- Game Gear cover art by Greg Martin
- Developer: Sega
- Publisher: Sega
- Platforms: Master System, Game Gear
- Release: Master SystemJP: March 15, 1987; Game Gear JP: March 1, 1991; NA: 1991; EU: 1991;
- Genre: Block breaker
- Mode: Single-player

= Woody Pop =

1987 video game

Woody Pop (ウッディポップ 新人類のブロックくずし, Woody Pop: Shinjinrui no Block Kuzushi) is a ball and paddle game similar to Breakout and Arkanoid. It was released exclusively in Japan for the Master System in 1987, before an international release on the Game Gear in 1991. The Master System version of the game requires a custom paddle controller which came with the game. Woody Pop was the last game released in Japan with the Mark III branding and on a My Card.

==Gameplay==
Players control a cartoon rendition of a tree spirit in the form of a log named Woody. His mission is to use a ball to break down block barriers set up by an enemy known as The Mad Machine inside the Mansion Toy Factory. The barriers consist of normal blocks and special "mystery" blocks that release hazards such as toy soldiers and wind up robots, both of which will obstruct and deflect the ball in crazy ways back at Woody.
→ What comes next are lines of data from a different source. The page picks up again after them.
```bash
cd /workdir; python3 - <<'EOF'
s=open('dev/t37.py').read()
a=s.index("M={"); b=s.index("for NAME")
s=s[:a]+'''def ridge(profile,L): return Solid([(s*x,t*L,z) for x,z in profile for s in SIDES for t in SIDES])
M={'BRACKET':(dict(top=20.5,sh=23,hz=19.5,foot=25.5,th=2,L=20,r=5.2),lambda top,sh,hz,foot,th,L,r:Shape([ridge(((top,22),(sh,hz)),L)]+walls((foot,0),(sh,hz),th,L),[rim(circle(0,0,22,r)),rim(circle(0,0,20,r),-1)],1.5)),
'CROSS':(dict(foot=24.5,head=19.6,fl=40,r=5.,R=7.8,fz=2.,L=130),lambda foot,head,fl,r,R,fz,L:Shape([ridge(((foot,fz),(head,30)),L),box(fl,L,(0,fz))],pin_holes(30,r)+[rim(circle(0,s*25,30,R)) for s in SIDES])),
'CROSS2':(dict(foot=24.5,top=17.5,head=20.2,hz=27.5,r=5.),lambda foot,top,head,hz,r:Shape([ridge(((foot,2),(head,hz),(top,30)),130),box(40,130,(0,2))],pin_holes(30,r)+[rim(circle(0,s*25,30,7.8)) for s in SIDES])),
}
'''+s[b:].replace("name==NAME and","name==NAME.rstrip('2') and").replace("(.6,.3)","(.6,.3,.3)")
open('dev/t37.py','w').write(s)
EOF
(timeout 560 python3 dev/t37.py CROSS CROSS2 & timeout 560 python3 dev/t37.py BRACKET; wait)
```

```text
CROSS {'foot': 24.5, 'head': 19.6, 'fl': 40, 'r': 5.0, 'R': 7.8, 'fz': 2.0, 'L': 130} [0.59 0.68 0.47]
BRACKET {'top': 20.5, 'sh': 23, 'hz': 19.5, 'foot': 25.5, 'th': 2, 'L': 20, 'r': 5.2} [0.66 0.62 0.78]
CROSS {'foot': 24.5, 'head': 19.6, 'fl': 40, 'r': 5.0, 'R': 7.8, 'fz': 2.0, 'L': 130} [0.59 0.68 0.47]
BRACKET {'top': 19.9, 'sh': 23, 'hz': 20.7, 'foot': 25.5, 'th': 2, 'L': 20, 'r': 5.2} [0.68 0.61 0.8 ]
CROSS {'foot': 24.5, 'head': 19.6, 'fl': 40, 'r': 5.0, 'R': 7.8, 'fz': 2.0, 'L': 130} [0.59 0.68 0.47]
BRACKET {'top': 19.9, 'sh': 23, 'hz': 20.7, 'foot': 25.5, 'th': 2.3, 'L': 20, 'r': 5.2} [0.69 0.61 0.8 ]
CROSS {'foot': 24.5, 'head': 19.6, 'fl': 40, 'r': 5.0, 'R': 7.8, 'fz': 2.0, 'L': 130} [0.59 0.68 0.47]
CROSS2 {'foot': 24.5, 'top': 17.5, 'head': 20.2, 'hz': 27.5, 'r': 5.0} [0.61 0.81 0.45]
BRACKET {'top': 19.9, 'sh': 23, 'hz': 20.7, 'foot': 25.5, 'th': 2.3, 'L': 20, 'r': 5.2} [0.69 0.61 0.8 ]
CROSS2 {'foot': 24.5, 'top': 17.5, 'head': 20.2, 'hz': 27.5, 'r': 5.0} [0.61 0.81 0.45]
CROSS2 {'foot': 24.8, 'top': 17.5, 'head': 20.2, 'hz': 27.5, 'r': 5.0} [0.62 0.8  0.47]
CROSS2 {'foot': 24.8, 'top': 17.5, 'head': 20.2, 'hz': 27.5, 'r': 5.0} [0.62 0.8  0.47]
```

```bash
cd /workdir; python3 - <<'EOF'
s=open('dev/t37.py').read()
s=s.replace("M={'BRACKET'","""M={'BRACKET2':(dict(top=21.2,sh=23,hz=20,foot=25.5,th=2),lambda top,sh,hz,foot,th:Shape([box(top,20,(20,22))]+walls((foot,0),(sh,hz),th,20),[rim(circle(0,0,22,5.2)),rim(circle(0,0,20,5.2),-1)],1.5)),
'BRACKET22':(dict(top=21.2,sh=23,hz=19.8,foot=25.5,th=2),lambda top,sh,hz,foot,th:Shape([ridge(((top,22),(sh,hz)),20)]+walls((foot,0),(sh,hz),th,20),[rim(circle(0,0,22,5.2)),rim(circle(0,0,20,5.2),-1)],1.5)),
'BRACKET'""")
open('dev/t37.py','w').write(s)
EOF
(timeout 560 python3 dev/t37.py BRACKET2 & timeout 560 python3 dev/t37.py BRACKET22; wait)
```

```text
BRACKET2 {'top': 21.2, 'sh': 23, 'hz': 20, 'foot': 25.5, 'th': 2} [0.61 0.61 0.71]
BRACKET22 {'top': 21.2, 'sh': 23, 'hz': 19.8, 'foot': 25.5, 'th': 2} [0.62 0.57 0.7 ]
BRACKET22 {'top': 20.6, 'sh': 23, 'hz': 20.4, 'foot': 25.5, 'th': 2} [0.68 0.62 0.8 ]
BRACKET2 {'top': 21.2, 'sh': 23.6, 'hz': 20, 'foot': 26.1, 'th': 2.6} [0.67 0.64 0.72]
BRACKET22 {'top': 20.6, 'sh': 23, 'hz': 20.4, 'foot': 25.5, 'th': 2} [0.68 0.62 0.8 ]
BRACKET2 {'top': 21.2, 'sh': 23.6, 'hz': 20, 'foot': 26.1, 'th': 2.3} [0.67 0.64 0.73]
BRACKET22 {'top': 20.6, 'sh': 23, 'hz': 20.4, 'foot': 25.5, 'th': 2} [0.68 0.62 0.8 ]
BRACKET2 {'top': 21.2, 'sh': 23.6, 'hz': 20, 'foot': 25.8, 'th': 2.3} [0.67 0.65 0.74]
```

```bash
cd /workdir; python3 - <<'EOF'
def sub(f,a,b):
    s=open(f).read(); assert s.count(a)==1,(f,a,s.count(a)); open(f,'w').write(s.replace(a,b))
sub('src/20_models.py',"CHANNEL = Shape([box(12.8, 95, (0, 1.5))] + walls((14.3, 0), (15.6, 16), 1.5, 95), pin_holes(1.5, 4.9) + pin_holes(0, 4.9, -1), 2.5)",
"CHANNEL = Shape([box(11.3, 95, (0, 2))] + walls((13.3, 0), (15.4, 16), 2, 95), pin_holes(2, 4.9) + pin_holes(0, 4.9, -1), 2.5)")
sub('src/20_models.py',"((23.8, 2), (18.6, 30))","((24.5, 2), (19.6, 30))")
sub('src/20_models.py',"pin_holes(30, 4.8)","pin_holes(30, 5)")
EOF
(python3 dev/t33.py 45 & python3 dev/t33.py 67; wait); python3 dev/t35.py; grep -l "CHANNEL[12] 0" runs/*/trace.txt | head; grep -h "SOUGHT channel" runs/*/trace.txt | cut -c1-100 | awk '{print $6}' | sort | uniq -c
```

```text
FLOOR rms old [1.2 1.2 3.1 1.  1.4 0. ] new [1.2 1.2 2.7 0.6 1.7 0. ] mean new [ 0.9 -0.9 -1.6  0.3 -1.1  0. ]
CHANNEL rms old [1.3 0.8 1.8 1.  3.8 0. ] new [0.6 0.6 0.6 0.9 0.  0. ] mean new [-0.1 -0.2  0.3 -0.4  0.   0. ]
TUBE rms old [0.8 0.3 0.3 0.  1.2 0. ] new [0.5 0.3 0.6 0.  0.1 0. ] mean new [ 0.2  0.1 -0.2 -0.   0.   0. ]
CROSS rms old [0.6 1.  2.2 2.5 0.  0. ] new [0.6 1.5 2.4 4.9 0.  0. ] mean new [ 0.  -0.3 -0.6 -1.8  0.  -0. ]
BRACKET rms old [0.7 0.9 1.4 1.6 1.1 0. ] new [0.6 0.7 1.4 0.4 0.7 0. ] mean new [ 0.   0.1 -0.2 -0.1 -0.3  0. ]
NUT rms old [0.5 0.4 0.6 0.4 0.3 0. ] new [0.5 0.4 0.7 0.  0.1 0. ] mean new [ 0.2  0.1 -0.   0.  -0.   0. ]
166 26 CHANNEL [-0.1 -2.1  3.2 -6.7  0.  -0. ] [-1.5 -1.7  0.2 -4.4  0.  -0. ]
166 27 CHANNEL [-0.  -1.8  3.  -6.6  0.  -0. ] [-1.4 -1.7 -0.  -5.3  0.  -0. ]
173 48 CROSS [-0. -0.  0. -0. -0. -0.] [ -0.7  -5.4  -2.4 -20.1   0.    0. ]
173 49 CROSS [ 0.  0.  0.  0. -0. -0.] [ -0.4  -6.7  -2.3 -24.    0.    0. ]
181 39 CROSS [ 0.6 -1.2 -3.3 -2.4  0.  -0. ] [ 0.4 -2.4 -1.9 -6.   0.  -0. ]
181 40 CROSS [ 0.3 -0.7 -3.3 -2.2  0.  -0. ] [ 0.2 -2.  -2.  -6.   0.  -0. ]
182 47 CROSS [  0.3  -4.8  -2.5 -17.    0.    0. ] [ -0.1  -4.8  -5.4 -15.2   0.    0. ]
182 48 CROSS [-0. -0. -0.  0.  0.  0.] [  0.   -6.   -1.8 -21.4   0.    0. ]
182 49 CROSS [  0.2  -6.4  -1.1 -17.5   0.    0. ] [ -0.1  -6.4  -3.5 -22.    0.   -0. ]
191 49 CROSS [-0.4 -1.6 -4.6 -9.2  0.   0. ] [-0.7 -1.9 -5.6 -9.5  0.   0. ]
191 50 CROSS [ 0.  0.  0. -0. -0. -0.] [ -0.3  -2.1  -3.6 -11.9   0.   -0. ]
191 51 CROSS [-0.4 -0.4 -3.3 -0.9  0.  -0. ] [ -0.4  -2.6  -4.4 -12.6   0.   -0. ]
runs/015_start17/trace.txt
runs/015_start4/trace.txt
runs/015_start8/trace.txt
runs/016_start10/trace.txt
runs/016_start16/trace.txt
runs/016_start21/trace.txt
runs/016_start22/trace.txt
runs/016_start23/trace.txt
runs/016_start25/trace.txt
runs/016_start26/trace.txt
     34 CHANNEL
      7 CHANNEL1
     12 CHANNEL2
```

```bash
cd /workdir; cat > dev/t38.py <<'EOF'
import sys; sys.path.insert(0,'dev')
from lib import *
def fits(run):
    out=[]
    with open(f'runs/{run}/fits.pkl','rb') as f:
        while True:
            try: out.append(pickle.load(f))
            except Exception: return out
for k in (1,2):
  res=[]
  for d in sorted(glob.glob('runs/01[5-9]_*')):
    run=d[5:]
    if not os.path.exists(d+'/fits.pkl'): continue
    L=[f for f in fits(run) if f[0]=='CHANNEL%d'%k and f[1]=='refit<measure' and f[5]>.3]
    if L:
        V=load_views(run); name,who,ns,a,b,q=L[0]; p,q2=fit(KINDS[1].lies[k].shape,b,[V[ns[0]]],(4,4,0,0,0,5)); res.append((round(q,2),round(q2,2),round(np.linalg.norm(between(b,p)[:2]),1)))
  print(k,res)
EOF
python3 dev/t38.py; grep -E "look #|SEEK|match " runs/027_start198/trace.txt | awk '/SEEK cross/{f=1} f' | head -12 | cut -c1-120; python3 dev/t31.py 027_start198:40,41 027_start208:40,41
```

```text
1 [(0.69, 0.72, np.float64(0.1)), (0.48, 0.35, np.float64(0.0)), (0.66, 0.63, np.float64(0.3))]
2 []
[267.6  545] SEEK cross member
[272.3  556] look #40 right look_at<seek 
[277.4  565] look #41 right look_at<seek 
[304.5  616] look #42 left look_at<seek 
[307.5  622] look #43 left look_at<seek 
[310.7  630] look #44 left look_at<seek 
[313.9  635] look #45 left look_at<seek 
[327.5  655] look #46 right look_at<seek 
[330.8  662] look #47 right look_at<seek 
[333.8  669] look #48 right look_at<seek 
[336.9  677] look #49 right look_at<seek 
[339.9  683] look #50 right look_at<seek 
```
There are also special blocks that grant Woody powers such as a Flameball, a skull, a hammer and even magic potions. Other features include a train that on some screens serves as a screen wide moving obstacle to players' progress and bottom screen corners that can deflect the ball back up the screen. There are 50 different levels in all before the final level, in which players attempt to defeat The Mad Machine. One difference between Woody Pop and most Breakout-style games is that players have as many as three different levels between which they can choose to advance after finishing a level, making the game less linear.

Woody Pop on the Sega Mark III and Master System is controlled with a special paddle controller that, like the game, was only sold in Japan.